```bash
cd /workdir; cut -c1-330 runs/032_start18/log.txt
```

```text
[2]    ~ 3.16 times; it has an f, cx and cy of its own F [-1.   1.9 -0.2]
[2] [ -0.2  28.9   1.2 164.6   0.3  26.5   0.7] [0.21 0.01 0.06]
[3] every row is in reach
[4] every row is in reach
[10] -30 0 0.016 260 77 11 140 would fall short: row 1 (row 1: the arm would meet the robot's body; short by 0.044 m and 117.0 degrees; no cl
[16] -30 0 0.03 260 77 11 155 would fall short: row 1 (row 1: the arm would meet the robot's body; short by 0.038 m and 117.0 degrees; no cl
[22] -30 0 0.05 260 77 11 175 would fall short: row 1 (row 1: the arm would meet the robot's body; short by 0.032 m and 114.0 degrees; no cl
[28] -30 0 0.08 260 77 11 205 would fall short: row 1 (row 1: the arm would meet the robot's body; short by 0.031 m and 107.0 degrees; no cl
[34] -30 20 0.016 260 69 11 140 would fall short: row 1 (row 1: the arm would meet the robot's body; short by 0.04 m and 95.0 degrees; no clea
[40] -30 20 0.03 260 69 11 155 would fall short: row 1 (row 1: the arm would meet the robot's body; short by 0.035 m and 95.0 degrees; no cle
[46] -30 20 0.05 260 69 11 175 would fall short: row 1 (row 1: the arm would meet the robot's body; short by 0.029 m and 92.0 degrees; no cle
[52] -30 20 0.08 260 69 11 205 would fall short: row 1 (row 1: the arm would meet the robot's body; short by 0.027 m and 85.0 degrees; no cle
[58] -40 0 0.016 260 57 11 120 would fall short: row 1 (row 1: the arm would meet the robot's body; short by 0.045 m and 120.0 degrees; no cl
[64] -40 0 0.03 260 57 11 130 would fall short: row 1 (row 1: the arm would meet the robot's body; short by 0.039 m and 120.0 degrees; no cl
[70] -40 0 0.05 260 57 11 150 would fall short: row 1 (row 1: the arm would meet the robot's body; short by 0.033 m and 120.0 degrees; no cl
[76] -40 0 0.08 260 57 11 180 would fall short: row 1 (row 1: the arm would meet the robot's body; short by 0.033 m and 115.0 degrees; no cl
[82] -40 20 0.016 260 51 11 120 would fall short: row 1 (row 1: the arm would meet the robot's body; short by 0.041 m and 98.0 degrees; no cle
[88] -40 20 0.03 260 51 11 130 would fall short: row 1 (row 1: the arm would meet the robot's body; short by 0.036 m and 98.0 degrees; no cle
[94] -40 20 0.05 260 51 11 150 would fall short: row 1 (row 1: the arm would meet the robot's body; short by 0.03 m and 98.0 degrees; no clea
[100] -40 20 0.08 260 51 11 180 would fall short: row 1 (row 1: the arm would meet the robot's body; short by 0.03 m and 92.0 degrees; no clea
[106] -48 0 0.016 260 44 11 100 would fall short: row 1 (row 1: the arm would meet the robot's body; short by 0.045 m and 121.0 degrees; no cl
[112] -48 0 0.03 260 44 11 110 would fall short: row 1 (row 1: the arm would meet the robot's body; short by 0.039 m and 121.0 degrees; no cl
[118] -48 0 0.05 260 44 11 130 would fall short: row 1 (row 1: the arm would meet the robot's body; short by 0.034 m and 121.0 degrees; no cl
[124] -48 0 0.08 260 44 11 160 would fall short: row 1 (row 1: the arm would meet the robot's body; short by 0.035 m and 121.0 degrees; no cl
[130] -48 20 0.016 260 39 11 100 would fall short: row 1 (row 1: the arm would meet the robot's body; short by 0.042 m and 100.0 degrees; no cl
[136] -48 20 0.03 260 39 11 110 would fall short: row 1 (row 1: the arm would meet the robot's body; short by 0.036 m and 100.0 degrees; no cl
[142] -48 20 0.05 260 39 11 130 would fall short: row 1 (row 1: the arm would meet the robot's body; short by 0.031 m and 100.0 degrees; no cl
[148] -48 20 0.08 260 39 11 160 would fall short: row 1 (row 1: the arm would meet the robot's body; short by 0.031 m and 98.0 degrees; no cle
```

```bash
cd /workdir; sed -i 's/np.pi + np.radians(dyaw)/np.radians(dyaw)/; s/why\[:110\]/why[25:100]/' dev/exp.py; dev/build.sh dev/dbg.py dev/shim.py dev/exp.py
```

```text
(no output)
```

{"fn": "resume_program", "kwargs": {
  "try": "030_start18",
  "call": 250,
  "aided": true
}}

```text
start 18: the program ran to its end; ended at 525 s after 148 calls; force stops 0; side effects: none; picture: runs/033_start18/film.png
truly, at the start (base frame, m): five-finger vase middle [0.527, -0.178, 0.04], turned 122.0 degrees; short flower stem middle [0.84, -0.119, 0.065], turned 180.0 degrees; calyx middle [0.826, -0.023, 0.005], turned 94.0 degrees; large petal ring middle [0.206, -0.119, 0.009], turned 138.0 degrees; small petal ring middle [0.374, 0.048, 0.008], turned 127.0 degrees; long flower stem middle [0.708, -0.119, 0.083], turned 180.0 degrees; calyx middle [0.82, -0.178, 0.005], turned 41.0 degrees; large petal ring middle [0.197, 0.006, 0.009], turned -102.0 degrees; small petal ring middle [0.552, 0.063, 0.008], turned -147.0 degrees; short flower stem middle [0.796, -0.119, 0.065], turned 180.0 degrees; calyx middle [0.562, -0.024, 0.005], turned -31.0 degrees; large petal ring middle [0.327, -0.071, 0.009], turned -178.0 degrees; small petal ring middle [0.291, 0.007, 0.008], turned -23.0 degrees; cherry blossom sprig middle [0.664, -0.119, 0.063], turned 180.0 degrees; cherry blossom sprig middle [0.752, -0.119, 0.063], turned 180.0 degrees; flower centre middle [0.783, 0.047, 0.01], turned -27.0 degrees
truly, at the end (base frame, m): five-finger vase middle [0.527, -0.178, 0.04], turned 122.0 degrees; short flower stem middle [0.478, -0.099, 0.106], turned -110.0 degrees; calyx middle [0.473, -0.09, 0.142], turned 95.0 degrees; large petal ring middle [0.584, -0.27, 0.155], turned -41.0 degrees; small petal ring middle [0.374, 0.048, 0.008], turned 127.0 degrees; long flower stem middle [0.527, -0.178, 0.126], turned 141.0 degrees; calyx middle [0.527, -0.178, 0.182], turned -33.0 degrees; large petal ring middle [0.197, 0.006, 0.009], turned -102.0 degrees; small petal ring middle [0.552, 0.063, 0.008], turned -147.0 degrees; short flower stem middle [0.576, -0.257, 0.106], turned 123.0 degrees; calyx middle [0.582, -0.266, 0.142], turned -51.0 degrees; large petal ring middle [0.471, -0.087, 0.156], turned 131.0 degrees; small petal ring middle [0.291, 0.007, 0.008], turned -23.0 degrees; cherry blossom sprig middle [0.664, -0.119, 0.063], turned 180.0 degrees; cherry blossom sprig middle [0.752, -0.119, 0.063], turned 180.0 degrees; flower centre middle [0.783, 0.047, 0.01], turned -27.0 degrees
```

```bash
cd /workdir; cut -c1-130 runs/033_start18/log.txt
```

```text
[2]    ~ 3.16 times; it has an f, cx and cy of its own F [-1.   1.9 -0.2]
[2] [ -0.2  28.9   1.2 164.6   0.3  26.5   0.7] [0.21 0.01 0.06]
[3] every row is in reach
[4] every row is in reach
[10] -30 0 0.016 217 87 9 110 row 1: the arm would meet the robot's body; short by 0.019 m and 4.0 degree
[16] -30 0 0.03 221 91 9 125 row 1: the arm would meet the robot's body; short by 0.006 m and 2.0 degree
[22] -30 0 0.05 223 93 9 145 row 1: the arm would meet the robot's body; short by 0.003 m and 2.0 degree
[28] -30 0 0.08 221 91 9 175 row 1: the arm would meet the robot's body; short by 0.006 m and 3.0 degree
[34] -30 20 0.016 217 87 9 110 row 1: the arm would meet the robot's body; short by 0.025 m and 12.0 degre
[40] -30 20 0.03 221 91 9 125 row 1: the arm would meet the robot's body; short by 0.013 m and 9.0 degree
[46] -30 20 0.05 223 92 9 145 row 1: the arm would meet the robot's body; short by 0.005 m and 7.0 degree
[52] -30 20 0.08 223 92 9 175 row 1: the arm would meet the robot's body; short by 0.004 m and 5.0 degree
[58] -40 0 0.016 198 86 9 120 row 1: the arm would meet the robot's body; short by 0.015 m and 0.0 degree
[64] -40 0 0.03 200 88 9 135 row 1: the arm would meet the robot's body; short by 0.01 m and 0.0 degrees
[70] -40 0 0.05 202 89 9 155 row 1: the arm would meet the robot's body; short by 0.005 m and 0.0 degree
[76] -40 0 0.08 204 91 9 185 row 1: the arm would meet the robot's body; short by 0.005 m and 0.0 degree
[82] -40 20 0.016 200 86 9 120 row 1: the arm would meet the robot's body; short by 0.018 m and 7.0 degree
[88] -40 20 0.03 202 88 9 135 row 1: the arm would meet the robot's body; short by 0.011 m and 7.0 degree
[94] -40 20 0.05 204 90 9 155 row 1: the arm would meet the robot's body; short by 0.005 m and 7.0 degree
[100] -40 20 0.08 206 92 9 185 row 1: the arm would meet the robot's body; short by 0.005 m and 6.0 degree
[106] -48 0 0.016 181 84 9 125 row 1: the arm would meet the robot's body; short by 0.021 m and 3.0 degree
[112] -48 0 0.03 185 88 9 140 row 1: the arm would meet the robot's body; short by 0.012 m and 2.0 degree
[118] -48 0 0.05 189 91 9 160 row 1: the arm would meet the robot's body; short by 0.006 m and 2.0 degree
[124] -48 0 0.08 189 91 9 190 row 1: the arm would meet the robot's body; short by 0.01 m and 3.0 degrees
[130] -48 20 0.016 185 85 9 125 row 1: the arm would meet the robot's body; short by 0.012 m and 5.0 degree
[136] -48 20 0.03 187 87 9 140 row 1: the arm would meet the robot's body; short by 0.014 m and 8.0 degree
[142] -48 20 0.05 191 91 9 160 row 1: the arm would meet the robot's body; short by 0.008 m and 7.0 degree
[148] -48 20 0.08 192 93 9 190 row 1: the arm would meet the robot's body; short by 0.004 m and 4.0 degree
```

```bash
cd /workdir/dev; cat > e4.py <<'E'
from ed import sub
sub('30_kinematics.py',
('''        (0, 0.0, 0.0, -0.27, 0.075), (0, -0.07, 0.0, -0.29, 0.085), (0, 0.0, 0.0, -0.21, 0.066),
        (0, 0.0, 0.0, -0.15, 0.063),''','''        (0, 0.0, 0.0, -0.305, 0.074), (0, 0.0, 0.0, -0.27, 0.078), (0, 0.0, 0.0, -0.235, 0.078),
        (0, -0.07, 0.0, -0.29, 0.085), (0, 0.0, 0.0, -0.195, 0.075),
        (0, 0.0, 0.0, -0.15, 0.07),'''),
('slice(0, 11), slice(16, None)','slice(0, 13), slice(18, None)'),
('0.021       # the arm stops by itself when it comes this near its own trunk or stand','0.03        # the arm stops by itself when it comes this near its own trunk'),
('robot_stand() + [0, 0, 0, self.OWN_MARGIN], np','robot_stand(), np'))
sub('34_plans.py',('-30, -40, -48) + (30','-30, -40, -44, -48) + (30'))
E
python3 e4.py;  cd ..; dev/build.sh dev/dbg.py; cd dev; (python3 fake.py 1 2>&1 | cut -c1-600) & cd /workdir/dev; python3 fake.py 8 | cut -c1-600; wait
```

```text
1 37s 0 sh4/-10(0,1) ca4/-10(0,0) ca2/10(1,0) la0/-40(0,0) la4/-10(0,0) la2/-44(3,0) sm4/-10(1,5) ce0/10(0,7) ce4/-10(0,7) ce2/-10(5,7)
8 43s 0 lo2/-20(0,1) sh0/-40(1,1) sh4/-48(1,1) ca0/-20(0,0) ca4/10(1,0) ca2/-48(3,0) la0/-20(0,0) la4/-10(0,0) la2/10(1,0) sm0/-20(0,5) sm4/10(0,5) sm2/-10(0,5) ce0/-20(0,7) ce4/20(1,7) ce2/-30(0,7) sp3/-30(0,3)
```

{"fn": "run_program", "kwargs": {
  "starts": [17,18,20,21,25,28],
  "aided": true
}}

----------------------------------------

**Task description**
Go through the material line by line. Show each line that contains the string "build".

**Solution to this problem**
cd /workdir; sed -i 's/np.pi + np.radians(dyaw)/np.radians(dyaw)/; s/why\[:110\]/why[25:100]/' dev/exp.py; dev/build.sh dev/dbg.py dev/shim.py dev/exp.py
python3 e4.py;  cd ..; dev/build.sh dev/dbg.py; cd dev; (python3 fake.py 1 2>&1 | cut -c1-600) & cd /workdir/dev; python3 fake.py 8 | cut -c1-600; wait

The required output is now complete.